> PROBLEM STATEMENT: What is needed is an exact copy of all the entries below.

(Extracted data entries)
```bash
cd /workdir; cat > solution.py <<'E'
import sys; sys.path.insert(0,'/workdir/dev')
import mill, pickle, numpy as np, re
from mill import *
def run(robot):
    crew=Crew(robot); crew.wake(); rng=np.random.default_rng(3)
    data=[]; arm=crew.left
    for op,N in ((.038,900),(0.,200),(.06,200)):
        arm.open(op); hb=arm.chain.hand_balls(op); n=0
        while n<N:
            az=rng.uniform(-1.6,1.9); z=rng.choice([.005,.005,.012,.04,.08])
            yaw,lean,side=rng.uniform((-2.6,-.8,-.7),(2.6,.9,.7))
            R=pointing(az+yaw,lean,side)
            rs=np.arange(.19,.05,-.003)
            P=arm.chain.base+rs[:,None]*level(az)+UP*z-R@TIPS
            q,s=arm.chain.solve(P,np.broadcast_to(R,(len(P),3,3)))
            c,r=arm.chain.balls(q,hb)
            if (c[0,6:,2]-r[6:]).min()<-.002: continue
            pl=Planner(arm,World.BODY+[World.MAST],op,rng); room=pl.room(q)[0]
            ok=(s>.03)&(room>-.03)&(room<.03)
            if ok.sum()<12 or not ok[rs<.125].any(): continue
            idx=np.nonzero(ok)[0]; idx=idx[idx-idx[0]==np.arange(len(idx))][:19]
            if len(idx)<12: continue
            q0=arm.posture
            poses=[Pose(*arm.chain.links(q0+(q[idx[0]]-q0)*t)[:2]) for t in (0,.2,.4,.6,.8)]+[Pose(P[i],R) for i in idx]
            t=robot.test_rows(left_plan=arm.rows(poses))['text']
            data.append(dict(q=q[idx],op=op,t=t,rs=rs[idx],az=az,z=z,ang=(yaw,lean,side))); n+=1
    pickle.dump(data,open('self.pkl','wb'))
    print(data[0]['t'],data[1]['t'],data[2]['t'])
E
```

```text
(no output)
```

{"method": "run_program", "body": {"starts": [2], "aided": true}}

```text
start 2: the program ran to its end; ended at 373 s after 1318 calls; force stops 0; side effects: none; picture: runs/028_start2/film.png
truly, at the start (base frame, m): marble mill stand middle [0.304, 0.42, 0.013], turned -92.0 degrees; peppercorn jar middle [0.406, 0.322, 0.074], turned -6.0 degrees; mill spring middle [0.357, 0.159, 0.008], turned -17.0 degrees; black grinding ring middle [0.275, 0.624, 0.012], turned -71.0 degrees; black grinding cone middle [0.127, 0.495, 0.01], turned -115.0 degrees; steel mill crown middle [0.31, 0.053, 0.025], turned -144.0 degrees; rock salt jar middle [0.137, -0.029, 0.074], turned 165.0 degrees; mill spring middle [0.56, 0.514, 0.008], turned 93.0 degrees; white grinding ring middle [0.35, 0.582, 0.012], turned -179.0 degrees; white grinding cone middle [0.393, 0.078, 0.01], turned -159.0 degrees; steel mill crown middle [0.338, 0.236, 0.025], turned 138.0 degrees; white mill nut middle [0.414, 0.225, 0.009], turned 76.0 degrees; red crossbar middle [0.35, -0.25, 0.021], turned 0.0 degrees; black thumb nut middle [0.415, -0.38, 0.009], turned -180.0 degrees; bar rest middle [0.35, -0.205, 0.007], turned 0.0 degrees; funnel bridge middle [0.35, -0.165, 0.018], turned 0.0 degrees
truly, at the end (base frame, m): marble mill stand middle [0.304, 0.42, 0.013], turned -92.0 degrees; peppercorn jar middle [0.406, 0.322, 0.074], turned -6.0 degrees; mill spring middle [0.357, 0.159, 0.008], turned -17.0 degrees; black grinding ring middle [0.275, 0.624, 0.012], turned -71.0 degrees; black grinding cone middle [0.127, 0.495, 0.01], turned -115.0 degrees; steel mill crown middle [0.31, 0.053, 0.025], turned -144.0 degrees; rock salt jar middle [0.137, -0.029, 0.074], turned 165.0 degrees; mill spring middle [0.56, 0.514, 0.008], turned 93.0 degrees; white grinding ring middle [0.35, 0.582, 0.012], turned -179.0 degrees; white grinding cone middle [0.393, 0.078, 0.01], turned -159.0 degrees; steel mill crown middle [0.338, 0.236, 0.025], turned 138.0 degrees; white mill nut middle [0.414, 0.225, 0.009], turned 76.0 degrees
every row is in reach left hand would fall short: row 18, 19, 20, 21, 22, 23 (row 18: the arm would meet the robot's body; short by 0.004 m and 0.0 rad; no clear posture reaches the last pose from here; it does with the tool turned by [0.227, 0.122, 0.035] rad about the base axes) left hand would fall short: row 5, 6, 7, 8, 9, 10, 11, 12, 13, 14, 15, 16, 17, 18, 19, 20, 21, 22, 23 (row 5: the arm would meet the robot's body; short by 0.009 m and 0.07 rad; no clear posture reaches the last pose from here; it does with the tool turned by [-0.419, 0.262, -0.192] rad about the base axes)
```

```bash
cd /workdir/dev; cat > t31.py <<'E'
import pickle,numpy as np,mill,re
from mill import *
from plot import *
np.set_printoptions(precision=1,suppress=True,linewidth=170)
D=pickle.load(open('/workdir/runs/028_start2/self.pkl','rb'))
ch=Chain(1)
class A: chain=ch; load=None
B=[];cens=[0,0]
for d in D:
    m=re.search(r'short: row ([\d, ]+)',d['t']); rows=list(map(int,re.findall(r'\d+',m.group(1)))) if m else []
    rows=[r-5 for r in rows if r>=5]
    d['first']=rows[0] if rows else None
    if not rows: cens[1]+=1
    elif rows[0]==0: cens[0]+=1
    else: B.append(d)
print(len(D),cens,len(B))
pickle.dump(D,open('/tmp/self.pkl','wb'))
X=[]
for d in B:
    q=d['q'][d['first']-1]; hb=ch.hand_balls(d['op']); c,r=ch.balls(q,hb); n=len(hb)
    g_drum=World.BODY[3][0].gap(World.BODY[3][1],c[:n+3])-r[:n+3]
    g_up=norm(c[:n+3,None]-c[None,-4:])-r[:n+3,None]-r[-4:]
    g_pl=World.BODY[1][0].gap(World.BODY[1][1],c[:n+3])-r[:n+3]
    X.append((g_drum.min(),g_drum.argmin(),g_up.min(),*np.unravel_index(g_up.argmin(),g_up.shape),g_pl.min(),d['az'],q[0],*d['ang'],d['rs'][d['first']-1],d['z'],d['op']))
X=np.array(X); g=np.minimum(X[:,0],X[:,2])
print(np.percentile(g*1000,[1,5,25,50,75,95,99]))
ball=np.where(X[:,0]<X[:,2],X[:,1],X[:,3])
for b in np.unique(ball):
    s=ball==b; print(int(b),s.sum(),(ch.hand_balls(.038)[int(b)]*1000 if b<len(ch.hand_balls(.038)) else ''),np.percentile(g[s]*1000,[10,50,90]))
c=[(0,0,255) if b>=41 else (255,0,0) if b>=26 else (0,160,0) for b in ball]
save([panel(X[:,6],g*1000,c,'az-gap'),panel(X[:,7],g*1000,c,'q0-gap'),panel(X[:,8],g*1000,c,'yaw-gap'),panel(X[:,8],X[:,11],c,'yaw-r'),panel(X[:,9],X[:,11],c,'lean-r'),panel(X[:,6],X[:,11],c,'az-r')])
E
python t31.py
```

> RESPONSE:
```bash
cd /workdir; cat > solution.py <<'E'
import sys; sys.path.insert(0,'/workdir/dev')
import mill, pickle, numpy as np, re
from mill import *
def run(robot):
    crew=Crew(robot); crew.wake(); rng=np.random.default_rng(3)
    data=[]; arm=crew.left
    for op,N in ((.038,900),(0.,200),(.06,200)):
        arm.open(op); hb=arm.chain.hand_balls(op); n=0
        while n<N:
            az=rng.uniform(-1.6,1.9); z=rng.choice([.005,.005,.012,.04,.08])
            yaw,lean,side=rng.uniform((-2.6,-.8,-.7),(2.6,.9,.7))
            R=pointing(az+yaw,lean,side)
            rs=np.arange(.19,.05,-.003)
            P=arm.chain.base+rs[:,None]*level(az)+UP*z-R@TIPS
            q,s=arm.chain.solve(P,np.broadcast_to(R,(len(P),3,3)))
            c,r=arm.chain.balls(q,hb)
            if (c[0,6:,2]-r[6:]).min()<-.002: continue
            pl=Planner(arm,World.BODY+[World.MAST],op,rng); room=pl.room(q)[0]
            ok=(s>.03)&(room>-.03)&(room<.03)
            if ok.sum()<12 or not ok[rs<.125].any(): continue
            idx=np.nonzero(ok)[0]; idx=idx[idx-idx[0]==np.arange(len(idx))][:19]
            if len(idx)<12: continue
            q0=arm.posture
            poses=[Pose(*arm.chain.links(q0+(q[idx[0]]-q0)*t)[:2]) for t in (0,.2,.4,.6,.8)]+[Pose(P[i],R) for i in idx]
            t=robot.test_rows(left_plan=arm.rows(poses))['text']
            data.append(dict(q=q[idx],op=op,t=t,rs=rs[idx],az=az,z=z,ang=(yaw,lean,side))); n+=1
    pickle.dump(data,open('self.pkl','wb'))
    print(data[0]['t'],data[1]['t'],data[2]['t'])
E
```

```text
(no output)
```

{"method": "run_program", "body": {"starts": [2], "aided": true}}

```text
start 2: the program ran to its end; ended at 373 s after 1318 calls; force stops 0; side effects: none; picture: runs/028_start2/film.png
truly, at the start (base frame, m): marble mill stand middle [0.304, 0.42, 0.013], turned -92.0 degrees; peppercorn jar middle [0.406, 0.322, 0.074], turned -6.0 degrees; mill spring middle [0.357, 0.159, 0.008], turned -17.0 degrees; black grinding ring middle [0.275, 0.624, 0.012], turned -71.0 degrees; black grinding cone middle [0.127, 0.495, 0.01], turned -115.0 degrees; steel mill crown middle [0.31, 0.053, 0.025], turned -144.0 degrees; rock salt jar middle [0.137, -0.029, 0.074], turned 165.0 degrees; mill spring middle [0.56, 0.514, 0.008], turned 93.0 degrees; white grinding ring middle [0.35, 0.582, 0.012], turned -179.0 degrees; white grinding cone middle [0.393, 0.078, 0.01], turned -159.0 degrees; steel mill crown middle [0.338, 0.236, 0.025], turned 138.0 degrees; white mill nut middle [0.414, 0.225, 0.009], turned 76.0 degrees; red crossbar middle [0.35, -0.25, 0.021], turned 0.0 degrees; black thumb nut middle [0.415, -0.38, 0.009], turned -180.0 degrees; bar rest middle [0.35, -0.205, 0.007], turned 0.0 degrees; funnel bridge middle [0.35, -0.165, 0.018], turned 0.0 degrees
truly, at the end (base frame, m): marble mill stand middle [0.304, 0.42, 0.013], turned -92.0 degrees; peppercorn jar middle [0.406, 0.322, 0.074], turned -6.0 degrees; mill spring middle [0.357, 0.159, 0.008], turned -17.0 degrees; black grinding ring middle [0.275, 0.624, 0.012], turned -71.0 degrees; black grinding cone middle [0.127, 0.495, 0.01], turned -115.0 degrees; steel mill crown middle [0.31, 0.053, 0.025], turned -144.0 degrees; rock salt jar middle [0.137, -0.029, 0.074], turned 165.0 degrees; mill spring middle [0.56, 0.514, 0.008], turned 93.0 degrees; white grinding ring middle [0.35, 0.582, 0.012], turned -179.0 degrees; white grinding cone middle [0.393, 0.078, 0.01], turned -159.0 degrees; steel mill crown middle [0.338, 0.236, 0.025], turned 138.0 degrees; white mill nut middle [0.414, 0.225, 0.009], turned 76.0 degrees
every row is in reach left hand would fall short: row 18, 19, 20, 21, 22, 23 (row 18: the arm would meet the robot's body; short by 0.004 m and 0.0 rad; no clear posture reaches the last pose from here; it does with the tool turned by [0.227, 0.122, 0.035] rad about the base axes) left hand would fall short: row 5, 6, 7, 8, 9, 10, 11, 12, 13, 14, 15, 16, 17, 18, 19, 20, 21, 22, 23 (row 5: the arm would meet the robot's body; short by 0.009 m and 0.07 rad; no clear posture reaches the last pose from here; it does with the tool turned by [-0.419, 0.262, -0.192] rad about the base axes)
```

```bash
cd /workdir/dev; cat > t31.py <<'E'
import pickle,numpy as np,mill,re
from mill import *
from plot import *
np.set_printoptions(precision=1,suppress=True,linewidth=170)
D=pickle.load(open('/workdir/runs/028_start2/self.pkl','rb'))
ch=Chain(1)
class A: chain=ch; load=None
B=[];cens=[0,0]
for d in D:
    m=re.search(r'short: row ([\d, ]+)',d['t']); rows=list(map(int,re.findall(r'\d+',m.group(1)))) if m else []
    rows=[r-5 for r in rows if r>=5]
    d['first']=rows[0] if rows else None
    if not rows: cens[1]+=1
    elif rows[0]==0: cens[0]+=1
    else: B.append(d)
print(len(D),cens,len(B))
pickle.dump(D,open('/tmp/self.pkl','wb'))
X=[]
for d in B:
    q=d['q'][d['first']-1]; hb=ch.hand_balls(d['op']); c,r=ch.balls(q,hb); n=len(hb)
    g_drum=World.BODY[3][0].gap(World.BODY[3][1],c[:n+3])-r[:n+3]
    g_up=norm(c[:n+3,None]-c[None,-4:])-r[:n+3,None]-r[-4:]
    g_pl=World.BODY[1][0].gap(World.BODY[1][1],c[:n+3])-r[:n+3]
    X.append((g_drum.min(),g_drum.argmin(),g_up.min(),*np.unravel_index(g_up.argmin(),g_up.shape),g_pl.min(),d['az'],q[0],*d['ang'],d['rs'][d['first']-1],d['z'],d['op']))
X=np.array(X); g=np.minimum(X[:,0],X[:,2])
print(np.percentile(g*1000,[1,5,25,50,75,95,99]))
ball=np.where(X[:,0]<X[:,2],X[:,1],X[:,3])
for b in np.unique(ball):
    s=ball==b; print(int(b),s.sum(),(ch.hand_balls(.038)[int(b)]*1000 if b<len(ch.hand_balls(.038)) else ''),np.percentile(g[s]*1000,[10,50,90]))
c=[(0,0,255) if b>=41 else (255,0,0) if b>=26 else (0,160,0) for b in ball]
save([panel(X[:,6],g*1000,c,'az-gap'),panel(X[:,7],g*1000,c,'q0-gap'),panel(X[:,8],g*1000,c,'yaw-gap'),panel(X[:,8],X[:,11],c,'yaw-r'),panel(X[:,9],X[:,11],c,'lean-r'),panel(X[:,6],X[:,11],c,'az-r')])
E
python t31.py
```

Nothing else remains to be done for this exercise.